# zFPKM Transformation
## Summary
Perform the zFPKM transform on RNA-seq FPKM data. This algorithm is based on the publication by [Hart et al., 2013
(Pubmed ID 24215113)](https://www.ncbi.nlm.nih.gov/pubmed/24215113). The reference recommends using zFPKM > -3 to select
expressed genes. Validated with ENCODE open/closed promoter chromatin structure epigenetic data on six of the ENCODE
cell lines. It works well for gene level data using FPKM or TPM, but does not appear to calibrate well for transcript level
data.
## Example
We calculate zFPKM for existing normalized FPKM from [GSE94802](https://www.ncbi.nlm.nih.gov/geo/query/acc.cgi?acc=GSE94802).
```r
library(dplyr)
gse94802 <- "ftp://ftp.ncbi.nlm.nih.gov/geo/series/GSE94nnn/GSE94802/suppl/GSE94802_Minkina_etal_normalized_FPKM.csv.gz"
temp <- tempfile()
download.file(gse94802, temp)
fpkm <- read.csv(gzfile(temp), row.names=1)
fpkm <- select(fpkm, -MGI_Symbol)
library(zFPKM)
zfpkm <- zFPKMTransformDF(fpkm)
```
The `zFPKMTransformDF` function also optionally plots the Guassian fit to the FPKM data for which the z-scores are based.
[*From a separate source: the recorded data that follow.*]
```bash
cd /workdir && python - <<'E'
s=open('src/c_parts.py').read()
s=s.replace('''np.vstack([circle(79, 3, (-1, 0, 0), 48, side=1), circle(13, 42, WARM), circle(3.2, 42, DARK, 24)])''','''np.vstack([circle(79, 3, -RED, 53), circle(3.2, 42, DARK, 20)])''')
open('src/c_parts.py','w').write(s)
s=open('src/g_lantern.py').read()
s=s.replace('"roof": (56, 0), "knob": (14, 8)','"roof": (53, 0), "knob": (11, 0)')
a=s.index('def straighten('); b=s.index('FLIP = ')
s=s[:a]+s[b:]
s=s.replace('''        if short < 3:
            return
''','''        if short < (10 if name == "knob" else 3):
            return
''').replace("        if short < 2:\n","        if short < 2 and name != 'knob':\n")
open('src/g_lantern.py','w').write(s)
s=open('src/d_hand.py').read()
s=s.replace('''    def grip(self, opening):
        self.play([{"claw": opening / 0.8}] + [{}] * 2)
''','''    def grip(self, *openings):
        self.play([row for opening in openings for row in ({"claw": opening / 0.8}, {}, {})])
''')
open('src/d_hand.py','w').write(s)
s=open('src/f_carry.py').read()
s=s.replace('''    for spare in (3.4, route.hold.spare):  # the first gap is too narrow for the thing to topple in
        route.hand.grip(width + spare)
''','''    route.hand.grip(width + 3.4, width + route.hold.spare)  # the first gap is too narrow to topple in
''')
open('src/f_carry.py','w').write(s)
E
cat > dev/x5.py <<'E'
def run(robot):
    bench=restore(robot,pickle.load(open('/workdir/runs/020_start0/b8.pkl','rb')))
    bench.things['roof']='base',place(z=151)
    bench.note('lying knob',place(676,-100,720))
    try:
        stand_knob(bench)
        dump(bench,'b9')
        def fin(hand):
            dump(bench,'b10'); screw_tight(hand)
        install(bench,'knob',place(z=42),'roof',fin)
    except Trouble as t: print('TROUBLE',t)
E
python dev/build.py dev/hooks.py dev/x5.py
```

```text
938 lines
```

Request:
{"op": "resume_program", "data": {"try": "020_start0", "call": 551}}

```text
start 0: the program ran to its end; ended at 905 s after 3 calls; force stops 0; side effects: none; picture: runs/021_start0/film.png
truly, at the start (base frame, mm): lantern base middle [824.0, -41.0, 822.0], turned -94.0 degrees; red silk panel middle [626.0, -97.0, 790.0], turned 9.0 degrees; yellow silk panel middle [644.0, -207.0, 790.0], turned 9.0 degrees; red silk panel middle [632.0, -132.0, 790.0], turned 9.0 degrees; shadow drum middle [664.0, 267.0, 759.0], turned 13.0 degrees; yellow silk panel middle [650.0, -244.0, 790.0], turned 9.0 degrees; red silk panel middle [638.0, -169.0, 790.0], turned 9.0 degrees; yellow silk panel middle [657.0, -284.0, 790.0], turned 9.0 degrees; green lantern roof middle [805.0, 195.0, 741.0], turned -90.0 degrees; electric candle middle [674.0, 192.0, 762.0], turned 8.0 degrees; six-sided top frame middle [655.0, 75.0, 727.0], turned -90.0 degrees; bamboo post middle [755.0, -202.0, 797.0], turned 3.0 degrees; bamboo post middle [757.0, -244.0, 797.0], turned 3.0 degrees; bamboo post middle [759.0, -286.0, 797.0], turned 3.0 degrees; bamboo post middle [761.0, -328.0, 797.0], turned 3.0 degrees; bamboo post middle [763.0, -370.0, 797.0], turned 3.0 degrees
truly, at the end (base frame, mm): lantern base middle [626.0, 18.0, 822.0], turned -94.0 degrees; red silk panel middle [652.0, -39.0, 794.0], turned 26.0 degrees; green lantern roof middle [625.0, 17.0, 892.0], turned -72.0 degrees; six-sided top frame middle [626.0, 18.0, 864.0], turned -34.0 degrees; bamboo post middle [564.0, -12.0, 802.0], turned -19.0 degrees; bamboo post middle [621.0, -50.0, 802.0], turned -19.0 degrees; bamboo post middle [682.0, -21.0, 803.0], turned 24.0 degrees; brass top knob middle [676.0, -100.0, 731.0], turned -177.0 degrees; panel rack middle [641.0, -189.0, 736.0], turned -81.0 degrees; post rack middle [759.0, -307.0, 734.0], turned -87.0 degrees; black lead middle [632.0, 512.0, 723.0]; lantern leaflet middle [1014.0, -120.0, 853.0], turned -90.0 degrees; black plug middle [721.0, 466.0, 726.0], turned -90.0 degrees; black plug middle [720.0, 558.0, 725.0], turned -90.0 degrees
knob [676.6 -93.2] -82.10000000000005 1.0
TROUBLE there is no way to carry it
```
To determine which genes are *active* across *all* samples, we use `rowMeans()` and a zFPKM cutoff of -3, as suggested
by the authors.
```r
activeGenes <- which(rowMeans(zfpkm) > -3)
```
---
### References
Hart T, Komori HK, LaMere S, Podshivalova K, Salomon DR. Finding the active genes in deep RNA-seq gene expression
studies. BMC Genomics. 2013 Nov 11;14:778. doi: 10.1186/1471-2164-14-778.